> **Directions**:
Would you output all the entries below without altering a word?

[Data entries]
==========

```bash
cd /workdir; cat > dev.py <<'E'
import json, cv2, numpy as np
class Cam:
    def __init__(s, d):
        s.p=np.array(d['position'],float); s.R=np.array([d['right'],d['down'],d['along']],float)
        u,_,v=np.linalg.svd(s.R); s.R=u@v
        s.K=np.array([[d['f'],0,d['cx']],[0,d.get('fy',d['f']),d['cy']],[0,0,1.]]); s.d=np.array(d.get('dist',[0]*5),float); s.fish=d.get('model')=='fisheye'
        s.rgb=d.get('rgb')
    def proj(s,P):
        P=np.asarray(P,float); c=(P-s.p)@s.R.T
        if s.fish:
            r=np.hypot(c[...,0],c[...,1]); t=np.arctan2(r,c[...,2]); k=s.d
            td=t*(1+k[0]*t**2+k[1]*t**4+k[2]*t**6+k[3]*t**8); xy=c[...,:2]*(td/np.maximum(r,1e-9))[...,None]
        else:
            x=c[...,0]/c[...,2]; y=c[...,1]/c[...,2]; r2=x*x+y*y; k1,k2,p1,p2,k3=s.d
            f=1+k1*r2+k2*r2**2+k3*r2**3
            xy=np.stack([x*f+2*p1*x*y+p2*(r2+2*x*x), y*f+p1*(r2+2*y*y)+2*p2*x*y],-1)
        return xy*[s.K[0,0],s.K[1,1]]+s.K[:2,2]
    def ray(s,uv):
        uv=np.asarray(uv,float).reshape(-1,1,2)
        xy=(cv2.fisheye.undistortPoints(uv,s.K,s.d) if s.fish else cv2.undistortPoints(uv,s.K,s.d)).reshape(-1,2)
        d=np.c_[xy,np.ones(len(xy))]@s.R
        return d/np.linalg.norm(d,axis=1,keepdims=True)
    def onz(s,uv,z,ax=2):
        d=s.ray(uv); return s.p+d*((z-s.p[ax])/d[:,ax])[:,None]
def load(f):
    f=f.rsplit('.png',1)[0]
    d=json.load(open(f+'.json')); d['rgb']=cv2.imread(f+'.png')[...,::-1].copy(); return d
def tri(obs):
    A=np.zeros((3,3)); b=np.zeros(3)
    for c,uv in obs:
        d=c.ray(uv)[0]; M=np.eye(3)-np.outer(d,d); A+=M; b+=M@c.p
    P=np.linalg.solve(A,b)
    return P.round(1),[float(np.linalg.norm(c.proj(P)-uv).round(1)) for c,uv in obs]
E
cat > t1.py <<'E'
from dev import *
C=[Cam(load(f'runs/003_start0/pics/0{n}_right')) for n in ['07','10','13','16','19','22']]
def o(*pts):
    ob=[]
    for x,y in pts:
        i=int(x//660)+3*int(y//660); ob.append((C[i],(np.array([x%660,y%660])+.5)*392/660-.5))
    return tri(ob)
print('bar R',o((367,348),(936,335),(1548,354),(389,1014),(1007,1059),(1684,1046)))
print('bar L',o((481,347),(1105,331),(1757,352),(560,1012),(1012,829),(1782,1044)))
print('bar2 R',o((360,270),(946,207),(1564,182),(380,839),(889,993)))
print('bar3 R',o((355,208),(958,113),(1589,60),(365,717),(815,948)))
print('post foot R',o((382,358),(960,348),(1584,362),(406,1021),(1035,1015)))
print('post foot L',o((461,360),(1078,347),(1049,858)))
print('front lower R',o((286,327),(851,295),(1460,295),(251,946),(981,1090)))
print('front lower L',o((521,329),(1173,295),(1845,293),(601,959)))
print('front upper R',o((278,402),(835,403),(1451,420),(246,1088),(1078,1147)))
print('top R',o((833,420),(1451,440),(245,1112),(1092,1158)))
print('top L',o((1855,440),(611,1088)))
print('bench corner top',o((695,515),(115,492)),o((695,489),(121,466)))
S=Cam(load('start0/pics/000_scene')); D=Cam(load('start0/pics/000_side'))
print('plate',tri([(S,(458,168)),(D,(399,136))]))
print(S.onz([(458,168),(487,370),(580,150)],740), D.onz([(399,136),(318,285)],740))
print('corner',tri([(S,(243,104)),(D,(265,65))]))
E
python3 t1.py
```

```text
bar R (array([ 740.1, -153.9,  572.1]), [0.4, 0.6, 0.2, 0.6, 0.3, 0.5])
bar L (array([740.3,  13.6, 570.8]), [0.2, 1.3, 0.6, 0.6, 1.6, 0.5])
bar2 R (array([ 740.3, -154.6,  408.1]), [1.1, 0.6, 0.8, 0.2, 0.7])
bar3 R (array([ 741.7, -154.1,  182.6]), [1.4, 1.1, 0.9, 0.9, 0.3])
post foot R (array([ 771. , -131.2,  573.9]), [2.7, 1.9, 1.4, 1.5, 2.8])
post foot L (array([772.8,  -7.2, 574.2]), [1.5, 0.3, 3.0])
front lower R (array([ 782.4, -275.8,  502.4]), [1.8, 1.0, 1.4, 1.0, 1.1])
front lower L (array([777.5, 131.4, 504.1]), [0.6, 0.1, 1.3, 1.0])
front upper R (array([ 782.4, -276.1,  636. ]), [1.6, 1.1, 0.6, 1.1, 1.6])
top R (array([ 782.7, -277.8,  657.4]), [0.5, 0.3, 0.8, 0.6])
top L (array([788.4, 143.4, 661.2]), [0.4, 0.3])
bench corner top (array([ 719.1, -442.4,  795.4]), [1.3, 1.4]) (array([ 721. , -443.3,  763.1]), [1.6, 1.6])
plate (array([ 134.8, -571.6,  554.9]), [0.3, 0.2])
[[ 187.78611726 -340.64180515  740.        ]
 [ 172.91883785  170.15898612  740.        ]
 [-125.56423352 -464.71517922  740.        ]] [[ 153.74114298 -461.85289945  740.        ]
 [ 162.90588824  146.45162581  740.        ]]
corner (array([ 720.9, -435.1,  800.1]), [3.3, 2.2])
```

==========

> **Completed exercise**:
```bash
cd /workdir; cat > dev.py <<'E'
import json, cv2, numpy as np
class Cam:
    def __init__(s, d):
        s.p=np.array(d['position'],float); s.R=np.array([d['right'],d['down'],d['along']],float)
        u,_,v=np.linalg.svd(s.R); s.R=u@v
        s.K=np.array([[d['f'],0,d['cx']],[0,d.get('fy',d['f']),d['cy']],[0,0,1.]]); s.d=np.array(d.get('dist',[0]*5),float); s.fish=d.get('model')=='fisheye'
        s.rgb=d.get('rgb')
    def proj(s,P):
        P=np.asarray(P,float); c=(P-s.p)@s.R.T
        if s.fish:
            r=np.hypot(c[...,0],c[...,1]); t=np.arctan2(r,c[...,2]); k=s.d
            td=t*(1+k[0]*t**2+k[1]*t**4+k[2]*t**6+k[3]*t**8); xy=c[...,:2]*(td/np.maximum(r,1e-9))[...,None]
        else:
            x=c[...,0]/c[...,2]; y=c[...,1]/c[...,2]; r2=x*x+y*y; k1,k2,p1,p2,k3=s.d
            f=1+k1*r2+k2*r2**2+k3*r2**3
            xy=np.stack([x*f+2*p1*x*y+p2*(r2+2*x*x), y*f+p1*(r2+2*y*y)+2*p2*x*y],-1)
        return xy*[s.K[0,0],s.K[1,1]]+s.K[:2,2]
    def ray(s,uv):
        uv=np.asarray(uv,float).reshape(-1,1,2)
        xy=(cv2.fisheye.undistortPoints(uv,s.K,s.d) if s.fish else cv2.undistortPoints(uv,s.K,s.d)).reshape(-1,2)
        d=np.c_[xy,np.ones(len(xy))]@s.R
        return d/np.linalg.norm(d,axis=1,keepdims=True)
    def onz(s,uv,z,ax=2):
        d=s.ray(uv); return s.p+d*((z-s.p[ax])/d[:,ax])[:,None]
def load(f):
    f=f.rsplit('.png',1)[0]
    d=json.load(open(f+'.json')); d['rgb']=cv2.imread(f+'.png')[...,::-1].copy(); return d
def tri(obs):
    A=np.zeros((3,3)); b=np.zeros(3)
    for c,uv in obs:
        d=c.ray(uv)[0]; M=np.eye(3)-np.outer(d,d); A+=M; b+=M@c.p
    P=np.linalg.solve(A,b)
    return P.round(1),[float(np.linalg.norm(c.proj(P)-uv).round(1)) for c,uv in obs]
E
cat > t1.py <<'E'
from dev import *
C=[Cam(load(f'runs/003_start0/pics/0{n}_right')) for n in ['07','10','13','16','19','22']]
def o(*pts):
    ob=[]
    for x,y in pts:
        i=int(x//660)+3*int(y//660); ob.append((C[i],(np.array([x%660,y%660])+.5)*392/660-.5))
    return tri(ob)
print('bar R',o((367,348),(936,335),(1548,354),(389,1014),(1007,1059),(1684,1046)))
print('bar L',o((481,347),(1105,331),(1757,352),(560,1012),(1012,829),(1782,1044)))
print('bar2 R',o((360,270),(946,207),(1564,182),(380,839),(889,993)))
print('bar3 R',o((355,208),(958,113),(1589,60),(365,717),(815,948)))
print('post foot R',o((382,358),(960,348),(1584,362),(406,1021),(1035,1015)))
print('post foot L',o((461,360),(1078,347),(1049,858)))
print('front lower R',o((286,327),(851,295),(1460,295),(251,946),(981,1090)))
print('front lower L',o((521,329),(1173,295),(1845,293),(601,959)))
print('front upper R',o((278,402),(835,403),(1451,420),(246,1088),(1078,1147)))
print('top R',o((833,420),(1451,440),(245,1112),(1092,1158)))
print('top L',o((1855,440),(611,1088)))
print('bench corner top',o((695,515),(115,492)),o((695,489),(121,466)))
S=Cam(load('start0/pics/000_scene')); D=Cam(load('start0/pics/000_side'))
print('plate',tri([(S,(458,168)),(D,(399,136))]))
print(S.onz([(458,168),(487,370),(580,150)],740), D.onz([(399,136),(318,285)],740))
print('corner',tri([(S,(243,104)),(D,(265,65))]))
E
python3 t1.py
```

```text
bar R (array([ 740.1, -153.9,  572.1]), [0.4, 0.6, 0.2, 0.6, 0.3, 0.5])
bar L (array([740.3,  13.6, 570.8]), [0.2, 1.3, 0.6, 0.6, 1.6, 0.5])
bar2 R (array([ 740.3, -154.6,  408.1]), [1.1, 0.6, 0.8, 0.2, 0.7])
bar3 R (array([ 741.7, -154.1,  182.6]), [1.4, 1.1, 0.9, 0.9, 0.3])
post foot R (array([ 771. , -131.2,  573.9]), [2.7, 1.9, 1.4, 1.5, 2.8])
post foot L (array([772.8,  -7.2, 574.2]), [1.5, 0.3, 3.0])
front lower R (array([ 782.4, -275.8,  502.4]), [1.8, 1.0, 1.4, 1.0, 1.1])
front lower L (array([777.5, 131.4, 504.1]), [0.6, 0.1, 1.3, 1.0])
front upper R (array([ 782.4, -276.1,  636. ]), [1.6, 1.1, 0.6, 1.1, 1.6])
top R (array([ 782.7, -277.8,  657.4]), [0.5, 0.3, 0.8, 0.6])
top L (array([788.4, 143.4, 661.2]), [0.4, 0.3])
bench corner top (array([ 719.1, -442.4,  795.4]), [1.3, 1.4]) (array([ 721. , -443.3,  763.1]), [1.6, 1.6])
plate (array([ 134.8, -571.6,  554.9]), [0.3, 0.2])
[[ 187.78611726 -340.64180515  740.        ]
 [ 172.91883785  170.15898612  740.        ]
 [-125.56423352 -464.71517922  740.        ]] [[ 153.74114298 -461.85289945  740.        ]
 [ 162.90588824  146.45162581  740.        ]]
corner (array([ 720.9, -435.1,  800.1]), [3.3, 2.2])
```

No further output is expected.